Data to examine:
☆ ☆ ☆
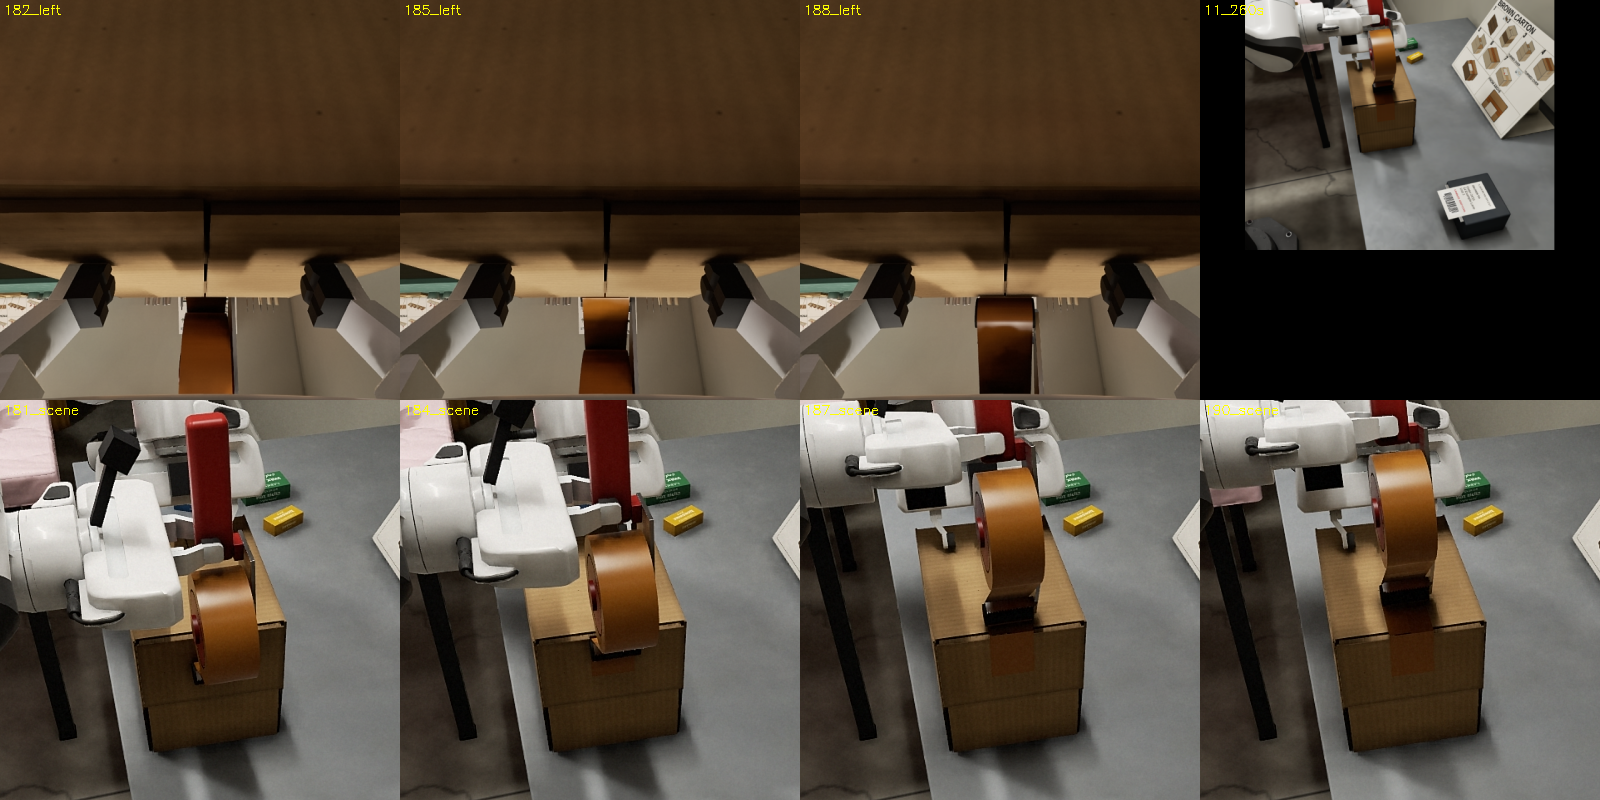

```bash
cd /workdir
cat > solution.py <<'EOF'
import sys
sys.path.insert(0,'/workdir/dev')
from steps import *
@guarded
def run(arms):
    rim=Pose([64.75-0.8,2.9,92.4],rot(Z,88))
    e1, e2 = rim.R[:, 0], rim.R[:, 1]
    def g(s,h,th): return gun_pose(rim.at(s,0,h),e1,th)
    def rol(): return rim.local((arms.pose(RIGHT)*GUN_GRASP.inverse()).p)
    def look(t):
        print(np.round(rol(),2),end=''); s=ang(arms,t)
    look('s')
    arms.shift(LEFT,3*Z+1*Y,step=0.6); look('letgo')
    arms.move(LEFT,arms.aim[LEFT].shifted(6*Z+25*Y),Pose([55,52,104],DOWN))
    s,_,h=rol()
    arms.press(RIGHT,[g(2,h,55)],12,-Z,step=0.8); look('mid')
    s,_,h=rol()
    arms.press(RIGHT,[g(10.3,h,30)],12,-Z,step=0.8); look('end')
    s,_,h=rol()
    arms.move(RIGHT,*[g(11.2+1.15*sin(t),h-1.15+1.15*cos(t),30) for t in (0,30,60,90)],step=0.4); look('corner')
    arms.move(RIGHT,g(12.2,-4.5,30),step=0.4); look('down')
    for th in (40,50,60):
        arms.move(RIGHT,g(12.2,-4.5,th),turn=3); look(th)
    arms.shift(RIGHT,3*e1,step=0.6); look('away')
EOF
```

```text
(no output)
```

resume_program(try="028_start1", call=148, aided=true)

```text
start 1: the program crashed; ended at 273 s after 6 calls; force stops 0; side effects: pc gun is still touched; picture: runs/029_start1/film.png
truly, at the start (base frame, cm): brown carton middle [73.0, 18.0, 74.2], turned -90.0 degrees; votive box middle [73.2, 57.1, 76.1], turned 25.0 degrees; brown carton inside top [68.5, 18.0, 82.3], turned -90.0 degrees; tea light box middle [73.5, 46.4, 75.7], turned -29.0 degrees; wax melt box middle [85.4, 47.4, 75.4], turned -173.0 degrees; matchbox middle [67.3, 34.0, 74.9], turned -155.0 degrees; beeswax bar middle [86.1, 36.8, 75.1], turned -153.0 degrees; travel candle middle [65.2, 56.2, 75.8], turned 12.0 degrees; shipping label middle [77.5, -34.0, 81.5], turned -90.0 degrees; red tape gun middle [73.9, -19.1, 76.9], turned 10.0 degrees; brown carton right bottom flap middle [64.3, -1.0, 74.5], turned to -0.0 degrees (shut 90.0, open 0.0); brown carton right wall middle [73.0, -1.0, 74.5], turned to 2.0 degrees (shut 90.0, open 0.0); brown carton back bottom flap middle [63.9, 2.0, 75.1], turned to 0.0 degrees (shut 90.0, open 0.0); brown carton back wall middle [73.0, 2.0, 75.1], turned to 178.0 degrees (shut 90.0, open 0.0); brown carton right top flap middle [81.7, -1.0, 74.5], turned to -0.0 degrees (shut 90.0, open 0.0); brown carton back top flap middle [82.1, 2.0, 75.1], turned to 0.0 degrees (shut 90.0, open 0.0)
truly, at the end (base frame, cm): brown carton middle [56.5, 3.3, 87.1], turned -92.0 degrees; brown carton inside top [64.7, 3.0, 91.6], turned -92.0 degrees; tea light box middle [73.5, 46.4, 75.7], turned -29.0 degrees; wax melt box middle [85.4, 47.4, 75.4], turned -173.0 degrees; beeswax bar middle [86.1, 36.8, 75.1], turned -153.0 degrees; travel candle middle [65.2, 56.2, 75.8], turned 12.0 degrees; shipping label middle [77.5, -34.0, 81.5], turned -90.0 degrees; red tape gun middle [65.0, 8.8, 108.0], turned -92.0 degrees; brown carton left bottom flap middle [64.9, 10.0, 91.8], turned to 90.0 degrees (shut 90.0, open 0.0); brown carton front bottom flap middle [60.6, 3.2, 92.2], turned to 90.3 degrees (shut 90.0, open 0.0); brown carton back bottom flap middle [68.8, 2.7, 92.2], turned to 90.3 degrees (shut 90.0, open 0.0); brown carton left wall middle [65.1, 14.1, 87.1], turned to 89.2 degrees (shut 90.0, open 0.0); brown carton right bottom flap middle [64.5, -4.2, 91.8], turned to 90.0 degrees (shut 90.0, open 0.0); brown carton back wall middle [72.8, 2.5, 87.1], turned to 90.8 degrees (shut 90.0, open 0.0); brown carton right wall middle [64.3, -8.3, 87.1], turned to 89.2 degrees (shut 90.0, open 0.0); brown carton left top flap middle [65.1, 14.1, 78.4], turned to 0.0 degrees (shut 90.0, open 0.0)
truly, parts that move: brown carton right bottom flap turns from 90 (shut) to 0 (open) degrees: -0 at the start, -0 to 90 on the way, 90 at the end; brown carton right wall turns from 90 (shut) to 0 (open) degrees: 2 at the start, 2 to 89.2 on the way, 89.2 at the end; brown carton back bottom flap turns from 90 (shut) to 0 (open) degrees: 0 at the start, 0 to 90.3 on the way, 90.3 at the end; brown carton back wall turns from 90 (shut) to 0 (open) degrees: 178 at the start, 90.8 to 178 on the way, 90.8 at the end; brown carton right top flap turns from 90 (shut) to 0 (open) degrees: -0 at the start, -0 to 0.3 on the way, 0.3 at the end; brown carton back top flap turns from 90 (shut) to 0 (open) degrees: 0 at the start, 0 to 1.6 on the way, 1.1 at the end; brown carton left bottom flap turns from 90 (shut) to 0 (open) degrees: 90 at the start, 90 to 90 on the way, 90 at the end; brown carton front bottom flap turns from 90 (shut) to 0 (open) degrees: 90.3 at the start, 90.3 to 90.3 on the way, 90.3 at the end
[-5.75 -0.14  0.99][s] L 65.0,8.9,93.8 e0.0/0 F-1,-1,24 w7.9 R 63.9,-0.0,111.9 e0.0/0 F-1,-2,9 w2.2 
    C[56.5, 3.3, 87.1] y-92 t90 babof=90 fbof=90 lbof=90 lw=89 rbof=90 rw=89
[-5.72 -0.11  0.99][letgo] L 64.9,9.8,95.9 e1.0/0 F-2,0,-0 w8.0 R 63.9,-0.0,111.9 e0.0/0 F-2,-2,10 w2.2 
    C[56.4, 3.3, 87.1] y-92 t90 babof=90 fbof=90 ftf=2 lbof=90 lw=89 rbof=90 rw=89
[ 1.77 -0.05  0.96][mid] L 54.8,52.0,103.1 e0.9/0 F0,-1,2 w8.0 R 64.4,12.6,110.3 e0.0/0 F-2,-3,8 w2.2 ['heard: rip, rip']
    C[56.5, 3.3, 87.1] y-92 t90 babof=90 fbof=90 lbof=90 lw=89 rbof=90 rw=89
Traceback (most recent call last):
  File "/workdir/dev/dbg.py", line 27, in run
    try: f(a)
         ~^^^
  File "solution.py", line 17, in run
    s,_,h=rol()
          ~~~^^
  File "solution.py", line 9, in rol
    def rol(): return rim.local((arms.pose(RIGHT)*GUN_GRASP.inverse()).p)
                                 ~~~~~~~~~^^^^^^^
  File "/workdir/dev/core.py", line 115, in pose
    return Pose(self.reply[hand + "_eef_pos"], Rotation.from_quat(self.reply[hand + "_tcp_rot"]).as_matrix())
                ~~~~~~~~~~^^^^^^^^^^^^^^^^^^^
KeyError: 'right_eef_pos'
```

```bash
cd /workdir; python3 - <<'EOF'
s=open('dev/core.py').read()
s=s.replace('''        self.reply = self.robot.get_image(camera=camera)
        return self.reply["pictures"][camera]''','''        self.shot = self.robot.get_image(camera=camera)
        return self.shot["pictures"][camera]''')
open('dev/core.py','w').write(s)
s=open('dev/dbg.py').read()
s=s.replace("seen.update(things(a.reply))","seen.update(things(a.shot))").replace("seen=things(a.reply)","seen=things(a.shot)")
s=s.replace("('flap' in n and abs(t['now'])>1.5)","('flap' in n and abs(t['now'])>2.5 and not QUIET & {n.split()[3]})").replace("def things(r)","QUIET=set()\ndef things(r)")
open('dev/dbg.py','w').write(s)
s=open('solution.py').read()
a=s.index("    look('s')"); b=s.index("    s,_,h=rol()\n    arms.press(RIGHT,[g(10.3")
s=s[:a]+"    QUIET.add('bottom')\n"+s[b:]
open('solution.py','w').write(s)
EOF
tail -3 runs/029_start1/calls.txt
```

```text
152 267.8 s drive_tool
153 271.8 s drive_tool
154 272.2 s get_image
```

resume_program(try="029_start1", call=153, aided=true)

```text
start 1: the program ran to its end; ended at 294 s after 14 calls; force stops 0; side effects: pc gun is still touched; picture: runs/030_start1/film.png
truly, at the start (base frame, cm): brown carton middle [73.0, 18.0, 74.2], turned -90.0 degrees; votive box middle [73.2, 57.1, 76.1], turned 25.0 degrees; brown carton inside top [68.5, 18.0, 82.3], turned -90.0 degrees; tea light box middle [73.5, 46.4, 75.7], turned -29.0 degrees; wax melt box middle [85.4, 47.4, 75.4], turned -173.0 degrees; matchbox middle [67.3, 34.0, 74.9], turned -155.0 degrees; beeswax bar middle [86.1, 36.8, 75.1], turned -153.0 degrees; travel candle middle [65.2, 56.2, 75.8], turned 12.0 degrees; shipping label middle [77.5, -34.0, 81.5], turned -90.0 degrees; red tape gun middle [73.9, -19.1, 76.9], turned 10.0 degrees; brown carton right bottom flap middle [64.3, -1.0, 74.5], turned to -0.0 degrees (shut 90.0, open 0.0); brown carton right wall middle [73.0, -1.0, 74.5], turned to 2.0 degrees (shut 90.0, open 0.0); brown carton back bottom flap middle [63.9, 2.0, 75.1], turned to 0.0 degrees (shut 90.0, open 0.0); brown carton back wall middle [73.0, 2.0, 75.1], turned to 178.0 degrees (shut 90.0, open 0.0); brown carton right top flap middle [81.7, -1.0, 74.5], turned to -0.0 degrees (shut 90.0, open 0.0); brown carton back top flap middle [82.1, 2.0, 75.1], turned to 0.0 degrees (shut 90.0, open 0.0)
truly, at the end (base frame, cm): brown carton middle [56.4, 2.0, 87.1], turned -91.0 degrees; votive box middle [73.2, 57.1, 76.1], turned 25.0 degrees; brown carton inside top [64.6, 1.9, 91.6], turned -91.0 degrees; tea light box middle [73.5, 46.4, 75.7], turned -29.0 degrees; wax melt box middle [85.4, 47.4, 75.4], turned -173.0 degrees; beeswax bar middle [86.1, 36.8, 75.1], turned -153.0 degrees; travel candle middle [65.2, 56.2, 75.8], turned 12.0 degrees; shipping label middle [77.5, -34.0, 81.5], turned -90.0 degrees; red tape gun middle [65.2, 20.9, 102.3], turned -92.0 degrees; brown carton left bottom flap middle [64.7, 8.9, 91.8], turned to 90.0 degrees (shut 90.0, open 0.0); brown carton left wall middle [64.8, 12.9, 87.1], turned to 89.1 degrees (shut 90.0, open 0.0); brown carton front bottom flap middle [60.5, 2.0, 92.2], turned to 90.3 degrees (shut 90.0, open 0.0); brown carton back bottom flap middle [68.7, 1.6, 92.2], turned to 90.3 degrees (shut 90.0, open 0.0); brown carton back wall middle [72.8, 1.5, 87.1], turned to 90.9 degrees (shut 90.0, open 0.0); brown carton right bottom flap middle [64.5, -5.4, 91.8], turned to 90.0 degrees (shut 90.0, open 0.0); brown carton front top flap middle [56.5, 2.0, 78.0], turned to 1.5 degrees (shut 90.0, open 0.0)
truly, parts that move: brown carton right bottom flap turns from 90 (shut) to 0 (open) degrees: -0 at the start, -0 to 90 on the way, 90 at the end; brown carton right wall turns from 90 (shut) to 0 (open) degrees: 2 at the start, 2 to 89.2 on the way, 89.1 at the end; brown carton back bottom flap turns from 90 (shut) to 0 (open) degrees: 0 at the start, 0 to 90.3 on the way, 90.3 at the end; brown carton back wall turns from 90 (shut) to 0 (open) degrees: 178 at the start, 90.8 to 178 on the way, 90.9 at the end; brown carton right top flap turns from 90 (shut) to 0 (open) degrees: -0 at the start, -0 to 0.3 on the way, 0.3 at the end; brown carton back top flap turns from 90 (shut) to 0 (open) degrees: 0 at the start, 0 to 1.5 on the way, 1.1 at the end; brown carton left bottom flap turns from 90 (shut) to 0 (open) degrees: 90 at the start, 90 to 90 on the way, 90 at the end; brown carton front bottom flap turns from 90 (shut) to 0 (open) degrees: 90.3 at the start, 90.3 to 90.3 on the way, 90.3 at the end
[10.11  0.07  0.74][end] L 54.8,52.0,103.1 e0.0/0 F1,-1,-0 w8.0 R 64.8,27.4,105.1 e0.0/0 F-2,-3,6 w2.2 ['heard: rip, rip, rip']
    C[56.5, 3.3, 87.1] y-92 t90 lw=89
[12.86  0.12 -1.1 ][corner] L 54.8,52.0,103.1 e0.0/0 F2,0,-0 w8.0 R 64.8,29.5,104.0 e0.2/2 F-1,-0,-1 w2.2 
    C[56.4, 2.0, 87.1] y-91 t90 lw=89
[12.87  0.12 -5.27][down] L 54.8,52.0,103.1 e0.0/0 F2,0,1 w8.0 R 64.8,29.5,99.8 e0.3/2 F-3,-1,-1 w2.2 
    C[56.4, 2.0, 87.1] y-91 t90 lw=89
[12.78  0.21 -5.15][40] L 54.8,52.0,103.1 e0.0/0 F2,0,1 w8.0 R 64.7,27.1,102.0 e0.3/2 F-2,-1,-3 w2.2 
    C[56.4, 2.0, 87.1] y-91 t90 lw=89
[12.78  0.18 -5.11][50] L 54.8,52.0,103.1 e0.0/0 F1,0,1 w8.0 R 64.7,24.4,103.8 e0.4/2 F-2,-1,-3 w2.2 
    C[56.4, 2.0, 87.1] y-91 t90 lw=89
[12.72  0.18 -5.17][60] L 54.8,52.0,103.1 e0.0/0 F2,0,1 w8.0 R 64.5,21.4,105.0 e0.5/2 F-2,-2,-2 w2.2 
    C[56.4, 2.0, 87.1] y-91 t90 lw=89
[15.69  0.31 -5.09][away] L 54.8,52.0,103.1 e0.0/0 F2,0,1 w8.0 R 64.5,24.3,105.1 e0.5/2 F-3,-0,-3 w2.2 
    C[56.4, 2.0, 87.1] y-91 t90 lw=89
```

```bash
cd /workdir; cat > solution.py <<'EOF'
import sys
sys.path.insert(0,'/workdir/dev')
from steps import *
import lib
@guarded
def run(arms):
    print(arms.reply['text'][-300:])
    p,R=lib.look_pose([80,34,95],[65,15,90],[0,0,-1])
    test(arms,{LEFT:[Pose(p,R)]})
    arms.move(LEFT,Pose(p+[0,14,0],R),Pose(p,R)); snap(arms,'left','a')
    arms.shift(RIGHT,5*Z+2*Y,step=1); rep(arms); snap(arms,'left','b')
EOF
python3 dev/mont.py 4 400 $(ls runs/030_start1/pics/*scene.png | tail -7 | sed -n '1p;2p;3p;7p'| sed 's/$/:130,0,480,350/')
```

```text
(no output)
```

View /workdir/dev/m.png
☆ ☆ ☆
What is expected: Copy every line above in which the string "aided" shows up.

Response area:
resume_program(try="028_start1", call=148, aided=true)
resume_program(try="029_start1", call=153, aided=true)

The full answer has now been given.